When the jaws of these tools are in the open position, the distance between the two arms is about 16 nanometers – over 30,000 times smaller than a single grain of sand.
The group demonstrated that the nanotweezers, fabricated by means of the base-pairing properties of DNA, could be used to keep biological molecules spatially separated, or to bring them together as chemical reactants, depending on the open or closed state of the tweezers.
In a series of experiments, regulatory enzymes – central components in a host of living processes – are tightly controlled with the tweezers, which can switch reactions on or off depending on their open or closed condition.
“The work has important implications for regulating enzymatic function and may help usher in a new generation of nanoscale diagnostic devices as well as aid in the synthesis of valuable chemicals and smart materials,” Yan said.
Results of the new research appear in the current issue of the journal Nature Communications. Minghui Liu, a researcher in Biodesign’s Center for Single Molecule Biophysics and the Department of Chemistry and Biochemistry at ASU is the paper’s lead author. Other authors include Jinglin Fu, Yan Liu, Neal Woodbury from ASU, and Christian Hejesen and Kurt Gothelf from Aarhus University, Denmark.
Enzymes are large molecules responsible for thousands of chemical interactions essential to life. A primary role for enzymes is to accelerate or catalyze myriad chemical reactions involved in processes ranging from digestion to DNA synthesis. To do this, enzymes lower the activation energy – the minimum energy needed for chemical reactions to occur – thereby speeding up the rate of such reactions. Enzymes are critical factors for health and disease, helping cells maintain their delicate homeostasis. When mutations lead to over- or under-production in certain key enzymes, severe genetic diseases – some of them, lethal – can result.
Because of the central importance of enzymes for biological systems, researchers want to gain a better understanding of how normal enzymatic reactions occur and how they may go awry. Such knowledge may encourage the development of techniques to mimic cellular processes involved in enzyme regulation.
In the current study, the authors create a nanoscale tool designed to manipulate enzymatic reactions with fine-grained control. The group dubs their device a tweezer-actuated enzyme nanoreactor.
The clever design separates an enzyme and a cofactor essential for successful reactions on separate arms of the tweezer-like instrument. Enzyme function is inhibited when the tweezers are in their open position and the two molecules are held apart. Enzyme activation takes place when the tweezer prongs close, bringing enzyme and cofactor in contact. (The closing of the tweezers occurs when a specific DNA sequence is added, altering the thermodynamics of the system and causing a conformational change in the structure.)

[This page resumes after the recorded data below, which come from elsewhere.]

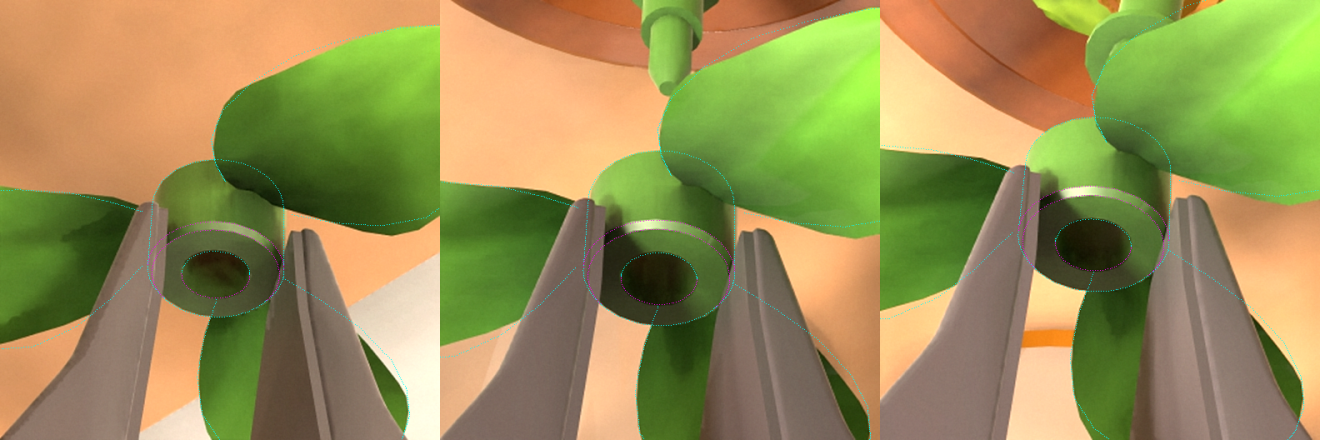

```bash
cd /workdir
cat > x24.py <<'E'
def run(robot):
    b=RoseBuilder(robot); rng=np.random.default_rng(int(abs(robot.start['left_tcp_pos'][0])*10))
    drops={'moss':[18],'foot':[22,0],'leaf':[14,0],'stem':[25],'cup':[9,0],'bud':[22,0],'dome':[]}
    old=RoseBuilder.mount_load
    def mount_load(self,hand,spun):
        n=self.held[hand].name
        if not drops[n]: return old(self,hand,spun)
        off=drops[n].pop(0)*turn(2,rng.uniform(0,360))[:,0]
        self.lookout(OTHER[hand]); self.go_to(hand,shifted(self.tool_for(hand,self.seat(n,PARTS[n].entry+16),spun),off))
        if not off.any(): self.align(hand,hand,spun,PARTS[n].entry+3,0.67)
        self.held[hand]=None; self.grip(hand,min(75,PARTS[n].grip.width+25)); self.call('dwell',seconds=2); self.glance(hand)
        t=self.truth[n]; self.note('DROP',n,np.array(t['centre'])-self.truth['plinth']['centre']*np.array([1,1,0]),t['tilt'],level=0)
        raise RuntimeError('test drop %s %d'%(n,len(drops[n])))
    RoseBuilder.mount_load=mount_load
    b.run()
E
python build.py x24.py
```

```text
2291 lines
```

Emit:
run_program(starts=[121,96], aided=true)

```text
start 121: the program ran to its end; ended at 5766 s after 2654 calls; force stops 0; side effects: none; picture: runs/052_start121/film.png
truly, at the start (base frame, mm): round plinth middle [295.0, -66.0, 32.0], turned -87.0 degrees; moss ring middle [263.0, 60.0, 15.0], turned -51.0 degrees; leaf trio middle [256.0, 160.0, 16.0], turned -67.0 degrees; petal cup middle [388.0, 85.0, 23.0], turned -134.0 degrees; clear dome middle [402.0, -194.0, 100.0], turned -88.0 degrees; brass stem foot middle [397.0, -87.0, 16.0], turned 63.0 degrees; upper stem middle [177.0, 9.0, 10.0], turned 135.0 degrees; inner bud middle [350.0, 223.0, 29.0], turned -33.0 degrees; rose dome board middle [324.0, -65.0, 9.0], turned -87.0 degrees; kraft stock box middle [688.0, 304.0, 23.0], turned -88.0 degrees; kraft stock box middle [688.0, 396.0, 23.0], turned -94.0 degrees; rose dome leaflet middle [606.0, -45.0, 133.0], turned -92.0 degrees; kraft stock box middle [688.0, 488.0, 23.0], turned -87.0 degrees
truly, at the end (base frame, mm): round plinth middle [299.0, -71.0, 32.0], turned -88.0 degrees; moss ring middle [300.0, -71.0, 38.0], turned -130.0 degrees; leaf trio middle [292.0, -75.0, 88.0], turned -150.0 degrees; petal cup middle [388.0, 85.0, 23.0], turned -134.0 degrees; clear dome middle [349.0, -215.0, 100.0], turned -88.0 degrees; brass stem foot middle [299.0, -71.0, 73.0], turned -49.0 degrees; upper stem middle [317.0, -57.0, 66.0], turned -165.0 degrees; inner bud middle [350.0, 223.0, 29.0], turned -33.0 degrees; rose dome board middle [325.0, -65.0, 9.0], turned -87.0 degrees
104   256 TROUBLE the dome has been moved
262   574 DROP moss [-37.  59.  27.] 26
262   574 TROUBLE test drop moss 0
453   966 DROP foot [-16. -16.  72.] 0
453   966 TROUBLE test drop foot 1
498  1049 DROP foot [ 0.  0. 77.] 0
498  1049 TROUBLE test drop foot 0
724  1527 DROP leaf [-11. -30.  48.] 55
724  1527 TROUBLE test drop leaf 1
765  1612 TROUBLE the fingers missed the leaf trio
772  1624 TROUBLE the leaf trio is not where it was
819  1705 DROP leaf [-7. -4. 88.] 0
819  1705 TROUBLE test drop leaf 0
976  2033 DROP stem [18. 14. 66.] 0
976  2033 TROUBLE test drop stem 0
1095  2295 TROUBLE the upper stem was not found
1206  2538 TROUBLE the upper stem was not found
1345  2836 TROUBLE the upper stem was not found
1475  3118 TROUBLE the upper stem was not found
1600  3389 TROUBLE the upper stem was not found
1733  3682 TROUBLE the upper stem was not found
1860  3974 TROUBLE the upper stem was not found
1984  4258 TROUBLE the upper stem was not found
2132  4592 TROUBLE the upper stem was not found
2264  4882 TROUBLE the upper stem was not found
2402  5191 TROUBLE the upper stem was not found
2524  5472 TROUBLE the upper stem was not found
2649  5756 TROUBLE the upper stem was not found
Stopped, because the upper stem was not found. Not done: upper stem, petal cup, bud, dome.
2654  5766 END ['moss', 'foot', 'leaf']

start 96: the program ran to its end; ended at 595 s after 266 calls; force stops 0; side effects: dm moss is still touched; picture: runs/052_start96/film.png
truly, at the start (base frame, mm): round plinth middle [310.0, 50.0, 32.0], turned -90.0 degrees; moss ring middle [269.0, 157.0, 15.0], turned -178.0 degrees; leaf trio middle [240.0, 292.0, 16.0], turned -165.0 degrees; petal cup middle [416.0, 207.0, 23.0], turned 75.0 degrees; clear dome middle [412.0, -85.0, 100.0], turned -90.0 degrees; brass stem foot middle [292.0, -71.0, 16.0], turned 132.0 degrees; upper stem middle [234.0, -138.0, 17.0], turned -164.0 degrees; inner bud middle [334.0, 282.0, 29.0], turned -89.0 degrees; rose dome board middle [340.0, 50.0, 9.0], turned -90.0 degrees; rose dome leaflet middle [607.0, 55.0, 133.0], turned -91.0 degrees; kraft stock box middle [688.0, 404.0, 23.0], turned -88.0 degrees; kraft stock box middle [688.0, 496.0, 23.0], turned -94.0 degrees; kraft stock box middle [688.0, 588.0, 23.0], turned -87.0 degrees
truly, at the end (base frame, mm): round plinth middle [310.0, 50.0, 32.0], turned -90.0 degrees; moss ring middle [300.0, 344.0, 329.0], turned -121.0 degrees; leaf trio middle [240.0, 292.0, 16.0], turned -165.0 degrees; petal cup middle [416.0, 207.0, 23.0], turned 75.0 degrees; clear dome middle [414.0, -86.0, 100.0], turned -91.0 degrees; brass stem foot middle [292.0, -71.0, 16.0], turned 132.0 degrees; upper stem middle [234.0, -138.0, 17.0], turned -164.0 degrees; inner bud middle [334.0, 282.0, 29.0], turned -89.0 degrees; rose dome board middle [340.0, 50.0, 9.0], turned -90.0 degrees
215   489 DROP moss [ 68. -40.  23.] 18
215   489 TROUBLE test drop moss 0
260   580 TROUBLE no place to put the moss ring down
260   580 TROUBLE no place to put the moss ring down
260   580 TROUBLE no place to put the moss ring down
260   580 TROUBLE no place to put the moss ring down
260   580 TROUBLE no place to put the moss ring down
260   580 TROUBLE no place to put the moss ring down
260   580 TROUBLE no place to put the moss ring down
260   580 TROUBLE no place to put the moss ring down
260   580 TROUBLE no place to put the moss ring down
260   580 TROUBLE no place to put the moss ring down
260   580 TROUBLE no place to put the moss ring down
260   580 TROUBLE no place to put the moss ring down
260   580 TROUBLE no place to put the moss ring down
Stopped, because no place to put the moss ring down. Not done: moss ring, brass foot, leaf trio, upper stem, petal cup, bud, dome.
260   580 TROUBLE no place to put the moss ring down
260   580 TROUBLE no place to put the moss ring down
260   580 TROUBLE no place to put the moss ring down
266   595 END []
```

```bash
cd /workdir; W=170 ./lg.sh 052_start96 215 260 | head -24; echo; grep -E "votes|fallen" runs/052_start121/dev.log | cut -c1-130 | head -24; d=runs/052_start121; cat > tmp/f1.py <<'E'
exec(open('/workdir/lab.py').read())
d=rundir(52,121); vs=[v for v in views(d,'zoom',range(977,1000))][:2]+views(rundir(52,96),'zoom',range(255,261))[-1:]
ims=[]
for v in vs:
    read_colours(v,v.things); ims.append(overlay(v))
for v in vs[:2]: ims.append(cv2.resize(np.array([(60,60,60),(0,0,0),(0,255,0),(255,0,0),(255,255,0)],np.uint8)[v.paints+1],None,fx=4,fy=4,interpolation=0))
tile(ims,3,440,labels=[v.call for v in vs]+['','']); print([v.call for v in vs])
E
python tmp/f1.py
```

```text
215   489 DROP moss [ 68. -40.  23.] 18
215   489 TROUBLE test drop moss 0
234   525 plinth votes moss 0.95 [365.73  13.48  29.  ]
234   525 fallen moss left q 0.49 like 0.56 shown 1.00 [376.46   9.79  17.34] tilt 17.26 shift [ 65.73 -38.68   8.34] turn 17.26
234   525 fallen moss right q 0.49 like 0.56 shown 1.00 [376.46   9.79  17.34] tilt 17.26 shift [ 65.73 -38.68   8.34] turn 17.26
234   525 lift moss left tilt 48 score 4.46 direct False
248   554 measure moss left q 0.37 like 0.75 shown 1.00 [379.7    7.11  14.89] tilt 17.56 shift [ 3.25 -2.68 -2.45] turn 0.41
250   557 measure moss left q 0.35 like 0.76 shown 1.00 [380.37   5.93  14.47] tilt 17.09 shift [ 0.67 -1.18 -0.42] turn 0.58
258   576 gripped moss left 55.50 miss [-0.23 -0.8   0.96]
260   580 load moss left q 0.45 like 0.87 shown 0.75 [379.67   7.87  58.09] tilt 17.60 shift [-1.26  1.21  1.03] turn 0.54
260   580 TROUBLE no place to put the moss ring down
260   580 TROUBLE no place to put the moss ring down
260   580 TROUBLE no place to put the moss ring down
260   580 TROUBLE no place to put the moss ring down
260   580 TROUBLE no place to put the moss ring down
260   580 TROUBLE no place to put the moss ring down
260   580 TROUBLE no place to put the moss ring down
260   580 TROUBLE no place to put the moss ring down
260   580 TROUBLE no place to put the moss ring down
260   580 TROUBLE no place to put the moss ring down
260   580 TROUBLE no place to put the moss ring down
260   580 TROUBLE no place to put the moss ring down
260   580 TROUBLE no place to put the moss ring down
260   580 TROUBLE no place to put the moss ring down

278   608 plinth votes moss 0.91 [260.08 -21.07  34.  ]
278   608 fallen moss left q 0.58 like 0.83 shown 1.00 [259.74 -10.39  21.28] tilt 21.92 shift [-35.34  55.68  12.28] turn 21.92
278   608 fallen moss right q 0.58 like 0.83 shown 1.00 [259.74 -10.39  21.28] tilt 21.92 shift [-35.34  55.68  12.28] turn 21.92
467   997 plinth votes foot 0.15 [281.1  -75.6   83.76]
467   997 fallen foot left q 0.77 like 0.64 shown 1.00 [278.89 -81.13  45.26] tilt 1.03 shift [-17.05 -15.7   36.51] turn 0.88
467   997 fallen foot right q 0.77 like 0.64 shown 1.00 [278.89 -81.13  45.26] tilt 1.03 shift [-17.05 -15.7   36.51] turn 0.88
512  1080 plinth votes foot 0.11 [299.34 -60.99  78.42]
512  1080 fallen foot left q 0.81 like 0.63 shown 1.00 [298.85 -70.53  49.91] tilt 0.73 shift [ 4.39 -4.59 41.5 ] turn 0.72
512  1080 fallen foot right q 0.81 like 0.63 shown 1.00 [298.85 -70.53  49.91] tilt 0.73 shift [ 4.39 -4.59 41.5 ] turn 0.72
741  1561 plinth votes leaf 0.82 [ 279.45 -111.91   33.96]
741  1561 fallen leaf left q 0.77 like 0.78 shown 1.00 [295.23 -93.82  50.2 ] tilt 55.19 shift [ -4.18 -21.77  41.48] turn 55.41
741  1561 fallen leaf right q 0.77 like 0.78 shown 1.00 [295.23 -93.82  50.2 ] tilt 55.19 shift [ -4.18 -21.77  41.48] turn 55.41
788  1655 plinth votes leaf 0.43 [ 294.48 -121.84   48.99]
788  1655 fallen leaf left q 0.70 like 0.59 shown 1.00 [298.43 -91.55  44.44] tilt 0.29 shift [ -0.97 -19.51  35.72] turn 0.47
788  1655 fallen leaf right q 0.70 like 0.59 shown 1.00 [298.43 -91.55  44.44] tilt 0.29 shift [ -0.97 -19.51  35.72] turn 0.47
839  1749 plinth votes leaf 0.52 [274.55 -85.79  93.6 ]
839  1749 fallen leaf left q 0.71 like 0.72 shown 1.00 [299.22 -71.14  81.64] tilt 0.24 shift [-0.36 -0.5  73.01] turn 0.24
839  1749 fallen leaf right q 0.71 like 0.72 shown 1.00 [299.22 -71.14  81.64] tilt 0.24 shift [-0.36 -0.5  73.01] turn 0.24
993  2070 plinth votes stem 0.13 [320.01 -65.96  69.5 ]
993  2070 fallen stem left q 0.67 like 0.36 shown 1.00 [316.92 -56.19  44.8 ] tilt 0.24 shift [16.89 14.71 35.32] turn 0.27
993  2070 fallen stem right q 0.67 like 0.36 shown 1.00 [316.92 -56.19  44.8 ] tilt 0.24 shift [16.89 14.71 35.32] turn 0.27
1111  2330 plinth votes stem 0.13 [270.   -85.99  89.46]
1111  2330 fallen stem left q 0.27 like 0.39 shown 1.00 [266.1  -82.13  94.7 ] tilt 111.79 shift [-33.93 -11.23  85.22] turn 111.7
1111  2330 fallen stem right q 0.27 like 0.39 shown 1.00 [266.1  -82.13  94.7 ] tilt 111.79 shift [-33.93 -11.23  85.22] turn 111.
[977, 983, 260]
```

The current study explores reactions in regulatory enzymes – multitasking entities that are important for modulating biochemical pathways. Regulatory enzymes, which can catalyze reactions over and over again, accomplish their feats by binding with biomolecular cofactors. (Hormone production and regulation are just one example of regulatory enzyme activity.)
In a series of experiments, the group was able to externally control the inhibition and activation of the enzyme through successive cycles. The authors stress that the nanoreactor tweezers could be used to regulate other types of enzymes and their control could be further refined by means of feedback and feed-forward loops.
Engineering nanostructures from the bottom up, using DNA as a construction material, affords researchers exacting control over the resulting geometry. Previously, Yan has created nanostructures in two- and three-dimensions, ranging from flat shapes to bowls, baskets, cages, Möbius strips and a spider-like autonomous walker.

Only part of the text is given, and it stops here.